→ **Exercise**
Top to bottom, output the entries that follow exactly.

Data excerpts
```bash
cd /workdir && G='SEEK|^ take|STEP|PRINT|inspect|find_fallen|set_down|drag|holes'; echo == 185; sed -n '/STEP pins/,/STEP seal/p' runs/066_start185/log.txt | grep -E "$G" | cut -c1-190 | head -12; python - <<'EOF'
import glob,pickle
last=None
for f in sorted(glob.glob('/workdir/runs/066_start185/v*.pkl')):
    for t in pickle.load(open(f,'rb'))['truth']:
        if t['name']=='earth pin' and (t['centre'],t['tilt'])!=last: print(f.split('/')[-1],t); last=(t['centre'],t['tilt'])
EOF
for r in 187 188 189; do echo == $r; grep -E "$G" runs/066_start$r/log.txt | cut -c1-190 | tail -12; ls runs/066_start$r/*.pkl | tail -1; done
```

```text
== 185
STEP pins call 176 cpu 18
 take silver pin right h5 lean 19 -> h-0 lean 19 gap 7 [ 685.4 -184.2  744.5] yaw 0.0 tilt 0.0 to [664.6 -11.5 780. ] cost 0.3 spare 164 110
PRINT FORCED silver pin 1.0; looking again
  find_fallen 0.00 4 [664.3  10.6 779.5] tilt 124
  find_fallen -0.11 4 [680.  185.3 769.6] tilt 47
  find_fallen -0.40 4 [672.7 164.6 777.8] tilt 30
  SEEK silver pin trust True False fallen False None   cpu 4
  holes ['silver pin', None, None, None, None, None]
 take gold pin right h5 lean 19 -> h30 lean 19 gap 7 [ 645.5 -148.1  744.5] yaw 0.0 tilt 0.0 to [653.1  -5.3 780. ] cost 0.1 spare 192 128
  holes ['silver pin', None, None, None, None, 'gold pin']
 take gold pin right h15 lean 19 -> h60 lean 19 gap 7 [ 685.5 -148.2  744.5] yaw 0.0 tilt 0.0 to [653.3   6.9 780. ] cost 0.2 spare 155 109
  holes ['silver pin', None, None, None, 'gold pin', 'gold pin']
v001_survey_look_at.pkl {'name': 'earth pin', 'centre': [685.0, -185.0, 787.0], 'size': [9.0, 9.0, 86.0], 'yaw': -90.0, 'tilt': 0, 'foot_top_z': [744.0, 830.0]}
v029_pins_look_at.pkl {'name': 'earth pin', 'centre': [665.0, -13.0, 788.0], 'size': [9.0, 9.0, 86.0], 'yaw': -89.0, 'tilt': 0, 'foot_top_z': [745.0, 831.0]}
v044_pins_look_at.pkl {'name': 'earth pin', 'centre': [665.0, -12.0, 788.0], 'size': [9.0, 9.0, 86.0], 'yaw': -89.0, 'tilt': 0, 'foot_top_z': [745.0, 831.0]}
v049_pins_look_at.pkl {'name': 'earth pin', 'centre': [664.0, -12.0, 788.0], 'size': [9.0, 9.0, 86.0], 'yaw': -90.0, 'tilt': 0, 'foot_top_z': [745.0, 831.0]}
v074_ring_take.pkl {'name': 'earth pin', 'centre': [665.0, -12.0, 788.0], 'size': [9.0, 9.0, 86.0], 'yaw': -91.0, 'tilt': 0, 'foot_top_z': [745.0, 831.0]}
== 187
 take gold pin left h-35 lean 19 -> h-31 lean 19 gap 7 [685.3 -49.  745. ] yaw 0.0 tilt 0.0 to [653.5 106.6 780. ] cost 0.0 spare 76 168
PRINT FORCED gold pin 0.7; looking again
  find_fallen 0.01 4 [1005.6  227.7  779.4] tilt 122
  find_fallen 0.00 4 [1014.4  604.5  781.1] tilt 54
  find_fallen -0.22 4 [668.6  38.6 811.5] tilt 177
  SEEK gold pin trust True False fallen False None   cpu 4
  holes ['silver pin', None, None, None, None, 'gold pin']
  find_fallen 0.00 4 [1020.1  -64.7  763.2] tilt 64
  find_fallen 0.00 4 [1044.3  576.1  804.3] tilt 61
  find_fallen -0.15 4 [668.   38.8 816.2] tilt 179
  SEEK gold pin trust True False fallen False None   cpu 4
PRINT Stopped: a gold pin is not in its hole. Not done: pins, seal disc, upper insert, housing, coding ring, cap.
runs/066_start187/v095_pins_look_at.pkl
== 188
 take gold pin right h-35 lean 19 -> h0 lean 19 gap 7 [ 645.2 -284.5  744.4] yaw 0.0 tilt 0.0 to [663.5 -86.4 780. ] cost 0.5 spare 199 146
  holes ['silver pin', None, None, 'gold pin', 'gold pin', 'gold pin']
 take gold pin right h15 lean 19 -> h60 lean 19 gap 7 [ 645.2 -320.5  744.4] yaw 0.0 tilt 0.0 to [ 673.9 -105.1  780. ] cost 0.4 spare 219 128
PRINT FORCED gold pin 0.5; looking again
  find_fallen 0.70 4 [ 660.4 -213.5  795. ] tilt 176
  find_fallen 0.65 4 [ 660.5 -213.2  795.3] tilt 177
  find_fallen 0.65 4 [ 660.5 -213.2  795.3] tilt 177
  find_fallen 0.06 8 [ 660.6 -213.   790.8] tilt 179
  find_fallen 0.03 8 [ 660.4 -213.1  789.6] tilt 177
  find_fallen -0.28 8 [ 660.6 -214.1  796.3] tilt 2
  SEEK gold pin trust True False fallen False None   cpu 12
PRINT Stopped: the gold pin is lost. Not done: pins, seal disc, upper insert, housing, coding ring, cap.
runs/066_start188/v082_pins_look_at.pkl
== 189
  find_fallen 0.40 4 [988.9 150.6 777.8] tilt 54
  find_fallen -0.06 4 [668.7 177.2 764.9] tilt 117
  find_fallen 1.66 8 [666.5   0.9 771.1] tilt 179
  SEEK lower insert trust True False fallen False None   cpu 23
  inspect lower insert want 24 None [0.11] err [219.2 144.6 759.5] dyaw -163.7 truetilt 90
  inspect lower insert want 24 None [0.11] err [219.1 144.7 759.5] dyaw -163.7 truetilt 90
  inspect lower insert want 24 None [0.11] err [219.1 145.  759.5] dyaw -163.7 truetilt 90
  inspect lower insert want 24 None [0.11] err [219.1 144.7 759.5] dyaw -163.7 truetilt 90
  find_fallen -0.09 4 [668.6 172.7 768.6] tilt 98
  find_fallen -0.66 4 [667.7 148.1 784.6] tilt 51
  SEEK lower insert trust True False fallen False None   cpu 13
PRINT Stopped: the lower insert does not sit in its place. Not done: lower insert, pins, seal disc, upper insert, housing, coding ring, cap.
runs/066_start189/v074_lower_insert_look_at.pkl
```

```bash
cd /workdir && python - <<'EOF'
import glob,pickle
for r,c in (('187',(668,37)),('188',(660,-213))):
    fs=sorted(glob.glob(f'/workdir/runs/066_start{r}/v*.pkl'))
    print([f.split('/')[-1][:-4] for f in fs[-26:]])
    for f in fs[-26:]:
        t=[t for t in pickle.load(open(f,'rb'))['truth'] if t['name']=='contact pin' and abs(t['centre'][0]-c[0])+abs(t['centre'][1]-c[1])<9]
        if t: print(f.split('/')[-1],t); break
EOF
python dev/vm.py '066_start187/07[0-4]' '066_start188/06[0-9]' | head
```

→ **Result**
```bash
cd /workdir && G='SEEK|^ take|STEP|PRINT|inspect|find_fallen|set_down|drag|holes'; echo == 185; sed -n '/STEP pins/,/STEP seal/p' runs/066_start185/log.txt | grep -E "$G" | cut -c1-190 | head -12; python - <<'EOF'
import glob,pickle
last=None
for f in sorted(glob.glob('/workdir/runs/066_start185/v*.pkl')):
    for t in pickle.load(open(f,'rb'))['truth']:
        if t['name']=='earth pin' and (t['centre'],t['tilt'])!=last: print(f.split('/')[-1],t); last=(t['centre'],t['tilt'])
EOF
for r in 187 188 189; do echo == $r; grep -E "$G" runs/066_start$r/log.txt | cut -c1-190 | tail -12; ls runs/066_start$r/*.pkl | tail -1; done
```

```text
== 185
STEP pins call 176 cpu 18
 take silver pin right h5 lean 19 -> h-0 lean 19 gap 7 [ 685.4 -184.2  744.5] yaw 0.0 tilt 0.0 to [664.6 -11.5 780. ] cost 0.3 spare 164 110
PRINT FORCED silver pin 1.0; looking again
  find_fallen 0.00 4 [664.3  10.6 779.5] tilt 124
  find_fallen -0.11 4 [680.  185.3 769.6] tilt 47
  find_fallen -0.40 4 [672.7 164.6 777.8] tilt 30
  SEEK silver pin trust True False fallen False None   cpu 4
  holes ['silver pin', None, None, None, None, None]
 take gold pin right h5 lean 19 -> h30 lean 19 gap 7 [ 645.5 -148.1  744.5] yaw 0.0 tilt 0.0 to [653.1  -5.3 780. ] cost 0.1 spare 192 128
  holes ['silver pin', None, None, None, None, 'gold pin']
 take gold pin right h15 lean 19 -> h60 lean 19 gap 7 [ 685.5 -148.2  744.5] yaw 0.0 tilt 0.0 to [653.3   6.9 780. ] cost 0.2 spare 155 109
  holes ['silver pin', None, None, None, 'gold pin', 'gold pin']
v001_survey_look_at.pkl {'name': 'earth pin', 'centre': [685.0, -185.0, 787.0], 'size': [9.0, 9.0, 86.0], 'yaw': -90.0, 'tilt': 0, 'foot_top_z': [744.0, 830.0]}
v029_pins_look_at.pkl {'name': 'earth pin', 'centre': [665.0, -13.0, 788.0], 'size': [9.0, 9.0, 86.0], 'yaw': -89.0, 'tilt': 0, 'foot_top_z': [745.0, 831.0]}
v044_pins_look_at.pkl {'name': 'earth pin', 'centre': [665.0, -12.0, 788.0], 'size': [9.0, 9.0, 86.0], 'yaw': -89.0, 'tilt': 0, 'foot_top_z': [745.0, 831.0]}
v049_pins_look_at.pkl {'name': 'earth pin', 'centre': [664.0, -12.0, 788.0], 'size': [9.0, 9.0, 86.0], 'yaw': -90.0, 'tilt': 0, 'foot_top_z': [745.0, 831.0]}
v074_ring_take.pkl {'name': 'earth pin', 'centre': [665.0, -12.0, 788.0], 'size': [9.0, 9.0, 86.0], 'yaw': -91.0, 'tilt': 0, 'foot_top_z': [745.0, 831.0]}
== 187
 take gold pin left h-35 lean 19 -> h-31 lean 19 gap 7 [685.3 -49.  745. ] yaw 0.0 tilt 0.0 to [653.5 106.6 780. ] cost 0.0 spare 76 168
PRINT FORCED gold pin 0.7; looking again
  find_fallen 0.01 4 [1005.6  227.7  779.4] tilt 122
  find_fallen 0.00 4 [1014.4  604.5  781.1] tilt 54
  find_fallen -0.22 4 [668.6  38.6 811.5] tilt 177
  SEEK gold pin trust True False fallen False None   cpu 4
  holes ['silver pin', None, None, None, None, 'gold pin']
  find_fallen 0.00 4 [1020.1  -64.7  763.2] tilt 64
  find_fallen 0.00 4 [1044.3  576.1  804.3] tilt 61
  find_fallen -0.15 4 [668.   38.8 816.2] tilt 179
  SEEK gold pin trust True False fallen False None   cpu 4
PRINT Stopped: a gold pin is not in its hole. Not done: pins, seal disc, upper insert, housing, coding ring, cap.
runs/066_start187/v095_pins_look_at.pkl
== 188
 take gold pin right h-35 lean 19 -> h0 lean 19 gap 7 [ 645.2 -284.5  744.4] yaw 0.0 tilt 0.0 to [663.5 -86.4 780. ] cost 0.5 spare 199 146
  holes ['silver pin', None, None, 'gold pin', 'gold pin', 'gold pin']
 take gold pin right h15 lean 19 -> h60 lean 19 gap 7 [ 645.2 -320.5  744.4] yaw 0.0 tilt 0.0 to [ 673.9 -105.1  780. ] cost 0.4 spare 219 128
PRINT FORCED gold pin 0.5; looking again
  find_fallen 0.70 4 [ 660.4 -213.5  795. ] tilt 176
  find_fallen 0.65 4 [ 660.5 -213.2  795.3] tilt 177
  find_fallen 0.65 4 [ 660.5 -213.2  795.3] tilt 177
  find_fallen 0.06 8 [ 660.6 -213.   790.8] tilt 179
  find_fallen 0.03 8 [ 660.4 -213.1  789.6] tilt 177
  find_fallen -0.28 8 [ 660.6 -214.1  796.3] tilt 2
  SEEK gold pin trust True False fallen False None   cpu 12
PRINT Stopped: the gold pin is lost. Not done: pins, seal disc, upper insert, housing, coding ring, cap.
runs/066_start188/v082_pins_look_at.pkl
== 189
  find_fallen 0.40 4 [988.9 150.6 777.8] tilt 54
  find_fallen -0.06 4 [668.7 177.2 764.9] tilt 117
  find_fallen 1.66 8 [666.5   0.9 771.1] tilt 179
  SEEK lower insert trust True False fallen False None   cpu 23
  inspect lower insert want 24 None [0.11] err [219.2 144.6 759.5] dyaw -163.7 truetilt 90
  inspect lower insert want 24 None [0.11] err [219.1 144.7 759.5] dyaw -163.7 truetilt 90
  inspect lower insert want 24 None [0.11] err [219.1 145.  759.5] dyaw -163.7 truetilt 90
  inspect lower insert want 24 None [0.11] err [219.1 144.7 759.5] dyaw -163.7 truetilt 90
  find_fallen -0.09 4 [668.6 172.7 768.6] tilt 98
  find_fallen -0.66 4 [667.7 148.1 784.6] tilt 51
  SEEK lower insert trust True False fallen False None   cpu 13
PRINT Stopped: the lower insert does not sit in its place. Not done: lower insert, pins, seal disc, upper insert, housing, coding ring, cap.
runs/066_start189/v074_lower_insert_look_at.pkl
```

```bash
cd /workdir && python - <<'EOF'
import glob,pickle
for r,c in (('187',(668,37)),('188',(660,-213))):
    fs=sorted(glob.glob(f'/workdir/runs/066_start{r}/v*.pkl'))
    print([f.split('/')[-1][:-4] for f in fs[-26:]])
    for f in fs[-26:]:
        t=[t for t in pickle.load(open(f,'rb'))['truth'] if t['name']=='contact pin' and abs(t['centre'][0]-c[0])+abs(t['centre'][1]-c[1])<9]
        if t: print(f.split('/')[-1],t); break
EOF
python dev/vm.py '066_start187/07[0-4]' '066_start188/06[0-9]' | head
```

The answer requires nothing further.